Для датировки екатерининской культуры важны работы, проводимые А.Н. Панфиловым в западной (ишимской) части Среднего Прииртышья, где находилась зона контактов нижнетобольских и среднеиртышских неолитических культур. На поселении Серебрянка I екатерининский слой лежал выше боборыкинского. В целом же екатерининские древности в лесостепном Приишимье занимают примерно ту же позицию, что и сосновоостровские (Панфилов, 1991). Если это так, то екатерининская культура должна относиться примерно к концу IV — первой половине III тыс. до н. э., что в общем почти совпадает с датой, предложенной А.И. Петровым. Получается, что это финальный неолит или даже рубеж неолита-энеолита. А.Н. Панфилов предполагает, что кокуйский тип керамики в лесостепном Поишимье (считающийся здесь генетическим предшественником екатерининского типа посуды) относится к второй половине V — началу IV тыс. до н. э. На наш взгляд, предложенная А.Н. Панфиловым дата сильно занижена. Судя по общей историко-культурной стратиграфии Ишимо-Иртышья, время существования кокуйского комплекса на Ишиме не идет глубже IV тыс. до н. э.
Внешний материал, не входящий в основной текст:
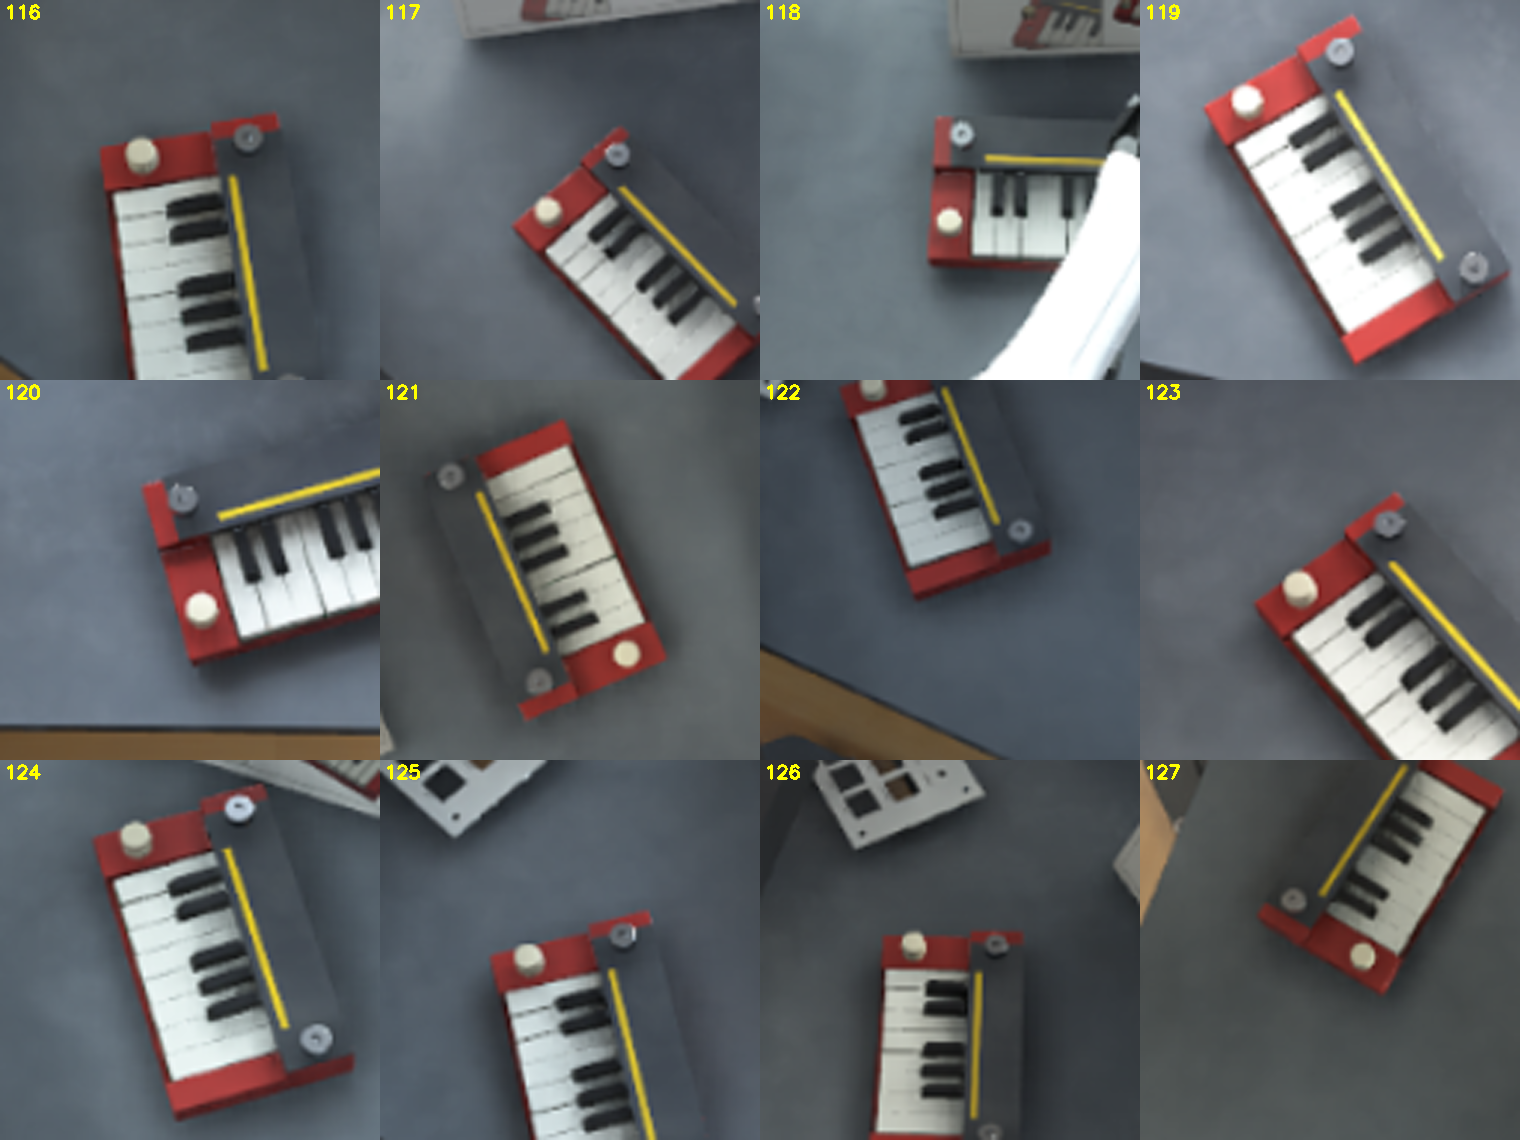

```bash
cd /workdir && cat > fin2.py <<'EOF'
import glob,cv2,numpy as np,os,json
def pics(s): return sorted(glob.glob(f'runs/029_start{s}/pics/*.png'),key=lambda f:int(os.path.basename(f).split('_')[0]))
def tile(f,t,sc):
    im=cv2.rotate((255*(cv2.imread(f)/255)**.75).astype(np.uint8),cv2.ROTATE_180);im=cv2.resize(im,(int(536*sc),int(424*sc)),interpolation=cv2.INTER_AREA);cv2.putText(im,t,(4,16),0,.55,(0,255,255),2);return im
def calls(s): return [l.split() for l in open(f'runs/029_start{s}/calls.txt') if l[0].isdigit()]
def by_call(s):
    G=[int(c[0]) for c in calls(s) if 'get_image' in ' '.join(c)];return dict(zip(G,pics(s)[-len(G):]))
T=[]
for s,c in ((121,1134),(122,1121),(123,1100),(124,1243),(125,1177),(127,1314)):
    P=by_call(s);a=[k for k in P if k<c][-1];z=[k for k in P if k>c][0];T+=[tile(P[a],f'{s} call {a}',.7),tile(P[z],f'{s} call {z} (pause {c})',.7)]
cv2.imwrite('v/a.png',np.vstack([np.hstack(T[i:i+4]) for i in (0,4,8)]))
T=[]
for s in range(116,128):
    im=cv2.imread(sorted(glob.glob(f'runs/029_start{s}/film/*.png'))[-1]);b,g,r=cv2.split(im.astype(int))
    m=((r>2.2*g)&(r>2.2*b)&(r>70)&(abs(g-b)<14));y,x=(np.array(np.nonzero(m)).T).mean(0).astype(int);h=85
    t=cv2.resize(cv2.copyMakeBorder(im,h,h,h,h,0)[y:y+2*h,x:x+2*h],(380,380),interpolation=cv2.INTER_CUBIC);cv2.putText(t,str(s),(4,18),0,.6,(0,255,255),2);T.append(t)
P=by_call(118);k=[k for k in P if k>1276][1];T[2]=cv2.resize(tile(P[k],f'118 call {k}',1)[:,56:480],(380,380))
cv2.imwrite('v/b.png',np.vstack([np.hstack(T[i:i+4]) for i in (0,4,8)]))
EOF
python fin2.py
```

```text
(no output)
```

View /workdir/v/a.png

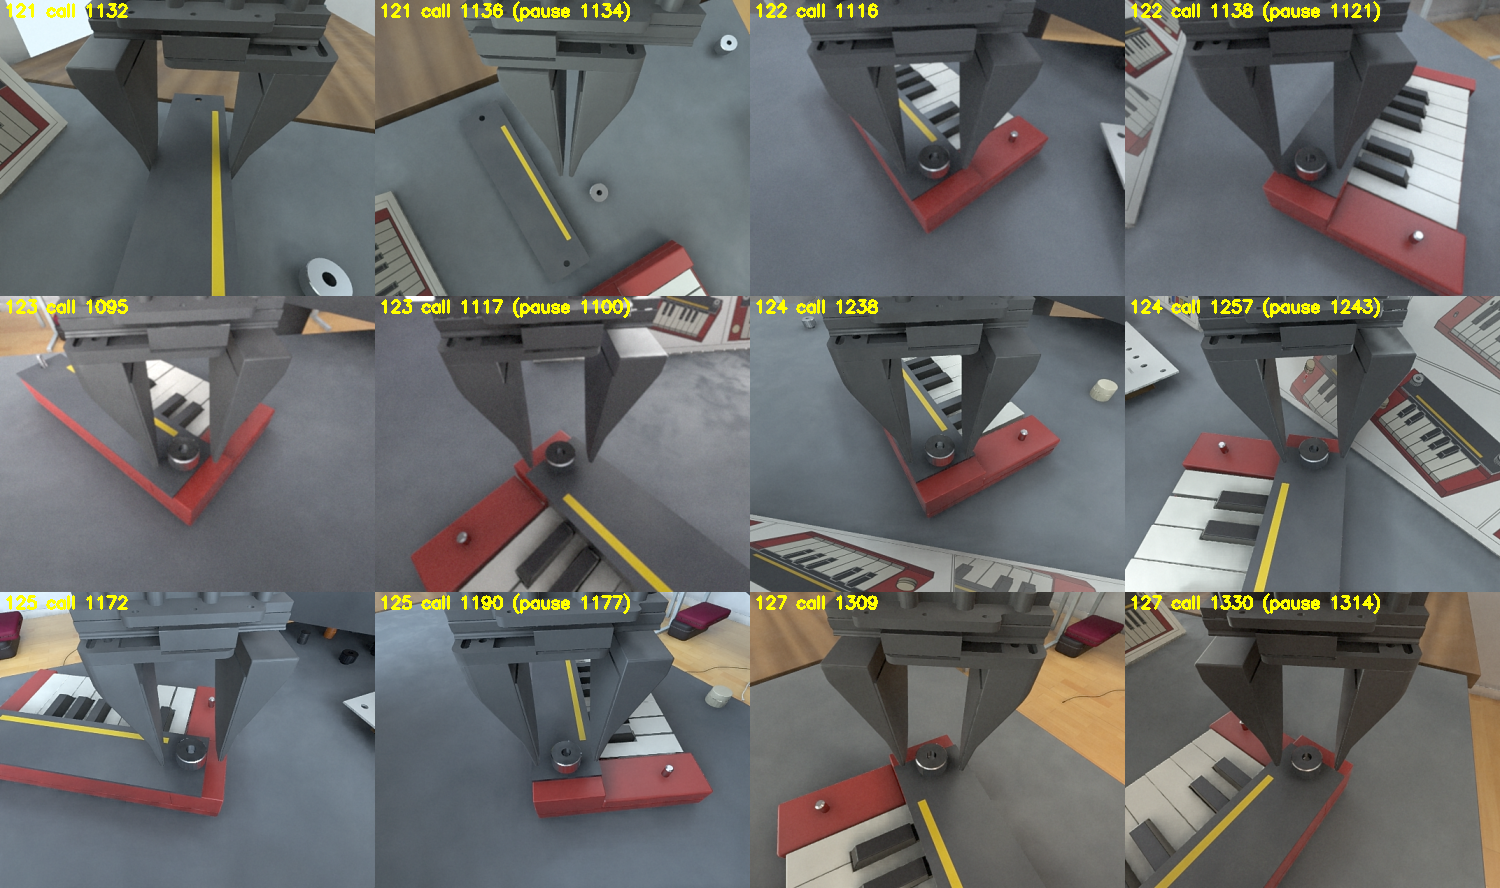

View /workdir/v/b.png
О предшественниках екатерининцев в Прииртышье свидетельствуют материалы стоянок Бичили I, Крапивка и некоторых других, где наряду с екатерининской выделяется керамика с прочерченным и волнисто-гребенчатым орнаментом восточноуральского облика. В заполнении исследованной на Крапивке I полуземлянки найдена посуда двух названных типов, а также со смешанной орнаментацией (рис. 85, 23). На стоянке Бичили I отмечено перекрывание волнисто-гребенчатой керамики екатерининской.
Самые ранние комплексы гребенчато-ямочной керамики выявлены в лесостепном Поишимье (стоянка Кокуй I) и в Северном Казахстане (памятники явленского типа). В.Ф. Зайберт придерживается точки зрения о североказахстанском происхождении среднеиртышского гребенчато-ямочного неолита. По его мнению, стоянка Кокуй I характеризует северную периферию атбасарской неолитической (явленский вариант) культуры, локализовавшейся первоначально в Северном Казахстане, а затем распространившейся далее на север — в предтаежное и таежное Ишимо-Иртышье (Зайберт, 1979, с. 14–15). Точка зрения о южном происхождении памятников екатерининского типа высказывалась также В.Ф. Старковым (1980, с. 154).
А.И. Петров склонен связывать происхождение екатерининской культуры с местным иртышским мезолитом при некотором влиянии восточноуральской неолитической культуры и южных импульсов (Петров, 1986, с. 16). Однако тезис о мезолитической основе среднеиртышского неолита пока не подтверждается археологическими данными: здесь не известен ранний неолит, в результате между местным мезолитом и екатерининской культурой существует разрыв около 1,5 тыс. лет. Не исключено, что связующим генетическим звеном здесь был предполагаемый В.Ф. Старковым пережиточный мезолит (бескерамический неолит?).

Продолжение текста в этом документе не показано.